Pricing Insurance Risk Course (PIRC)
Purpose
This course explains modern approaches to pricing insurance risk, the process of setting a technical premium, including a target risk margin or profit load. PIR is the last mile of underwriting, after loss costs and expenses have been estimated, and it is critical to insurance company management. A PIR framework embodies an insurer’s risk appetite, determining which risks it accepts onto its balance sheet and how it structures its capital to support those risks.
Risk margins have an out-sized impact on the insurance market despite being low for many lines of business. Personal property may have a single-digit margin, but it incorporates reinsurance priced with margins of 50 percent or more.

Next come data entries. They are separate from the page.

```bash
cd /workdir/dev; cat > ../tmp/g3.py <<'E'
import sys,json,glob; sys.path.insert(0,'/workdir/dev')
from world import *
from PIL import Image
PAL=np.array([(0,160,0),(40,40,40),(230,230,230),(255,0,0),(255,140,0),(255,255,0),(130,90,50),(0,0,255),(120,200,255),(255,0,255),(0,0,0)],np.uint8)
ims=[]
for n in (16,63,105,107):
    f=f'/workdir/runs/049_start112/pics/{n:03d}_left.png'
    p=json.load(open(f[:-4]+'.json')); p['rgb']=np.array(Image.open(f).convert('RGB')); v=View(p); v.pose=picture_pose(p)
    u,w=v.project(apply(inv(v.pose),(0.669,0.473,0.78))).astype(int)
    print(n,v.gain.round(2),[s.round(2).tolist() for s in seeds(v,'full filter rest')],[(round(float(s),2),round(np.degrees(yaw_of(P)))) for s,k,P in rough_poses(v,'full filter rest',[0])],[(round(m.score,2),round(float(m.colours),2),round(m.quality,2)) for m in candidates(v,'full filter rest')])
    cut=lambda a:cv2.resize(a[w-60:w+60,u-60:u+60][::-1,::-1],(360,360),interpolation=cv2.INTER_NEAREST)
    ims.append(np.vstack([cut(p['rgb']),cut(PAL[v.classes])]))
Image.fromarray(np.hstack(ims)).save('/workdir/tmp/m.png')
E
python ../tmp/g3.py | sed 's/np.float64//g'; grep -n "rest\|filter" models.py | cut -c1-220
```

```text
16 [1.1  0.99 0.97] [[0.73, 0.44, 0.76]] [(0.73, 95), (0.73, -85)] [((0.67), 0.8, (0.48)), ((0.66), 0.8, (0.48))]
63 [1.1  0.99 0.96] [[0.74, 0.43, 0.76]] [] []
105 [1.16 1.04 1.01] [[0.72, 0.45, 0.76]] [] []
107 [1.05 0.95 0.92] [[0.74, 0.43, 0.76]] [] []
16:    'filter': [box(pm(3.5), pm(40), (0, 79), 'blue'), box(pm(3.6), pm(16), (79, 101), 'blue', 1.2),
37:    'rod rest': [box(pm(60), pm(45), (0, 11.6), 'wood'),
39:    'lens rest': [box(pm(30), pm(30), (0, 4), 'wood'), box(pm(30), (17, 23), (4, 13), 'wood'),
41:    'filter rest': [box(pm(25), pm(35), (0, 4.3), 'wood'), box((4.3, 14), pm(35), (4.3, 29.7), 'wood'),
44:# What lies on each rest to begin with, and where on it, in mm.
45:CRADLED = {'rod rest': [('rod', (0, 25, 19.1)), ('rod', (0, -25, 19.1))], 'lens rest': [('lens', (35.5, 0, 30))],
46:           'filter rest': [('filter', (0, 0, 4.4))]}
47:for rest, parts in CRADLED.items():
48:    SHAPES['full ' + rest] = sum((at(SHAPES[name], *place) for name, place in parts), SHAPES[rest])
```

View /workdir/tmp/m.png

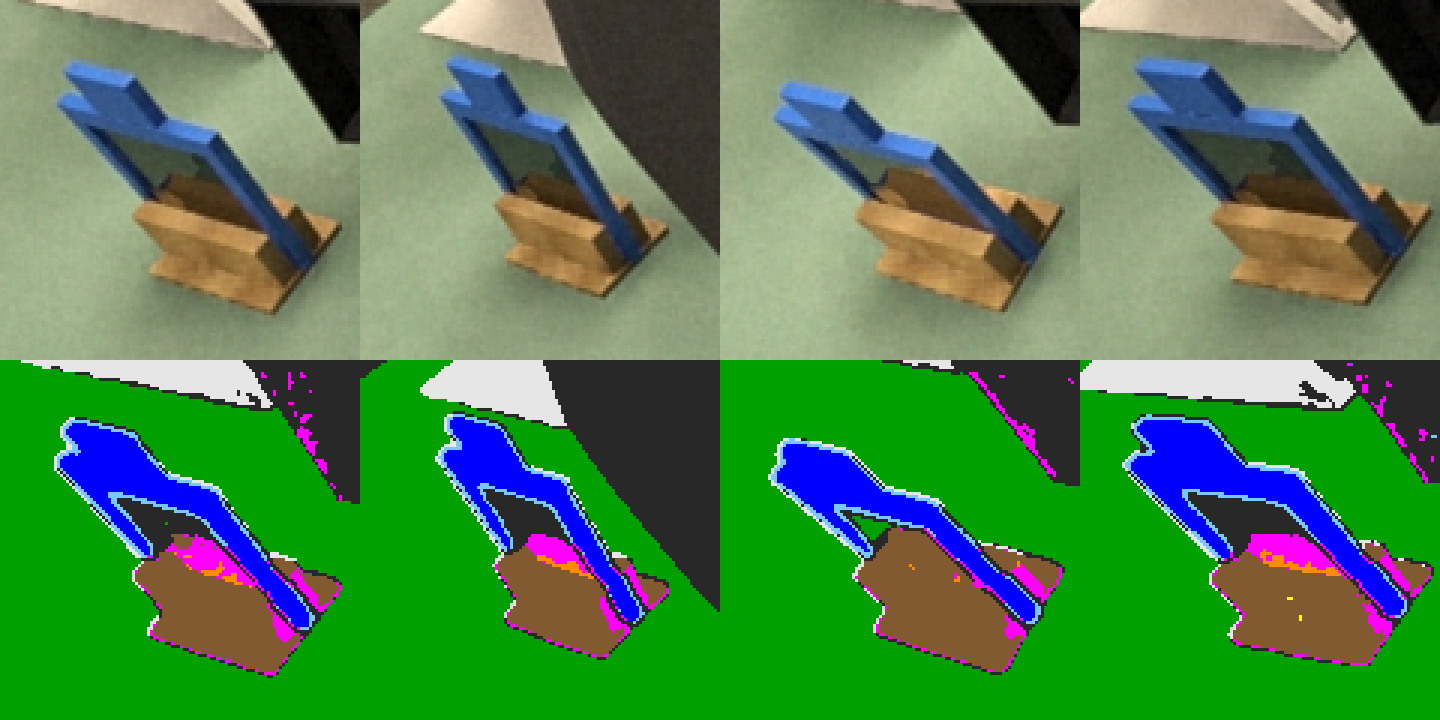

When the reinsurance markets become stressed—as seen most recently after the events of 2017—the importance of understanding the economic cost of high-risk-margin, high-volatility business becomes clear.
Course Materials
Course Contents
PIRC explores different approaches to loading loss costs for risk and allocating capital and risk margins.
- A. Introduction
- B. Market Assumptions
- C. Historical US Property-Casualty Profitability and Volatility - 2020 Update
- D. Model Specification and Properties
- E. Distortions: Definition, Examples, and Properties
- F. Cat Bonds, Their Pricing, and Its Implications for Pricing Non-Cat Lines
- G. Comparative Pricing Across Different Methods and Lines
- H. Convex Envelopes (coming soon)
- I. Theory in Practice and the Cost of Capital for Insurance Risk
- J. Gradients: Ibrgimov, Jaffee and Walden vs. Aumann-Shapley (coming soon)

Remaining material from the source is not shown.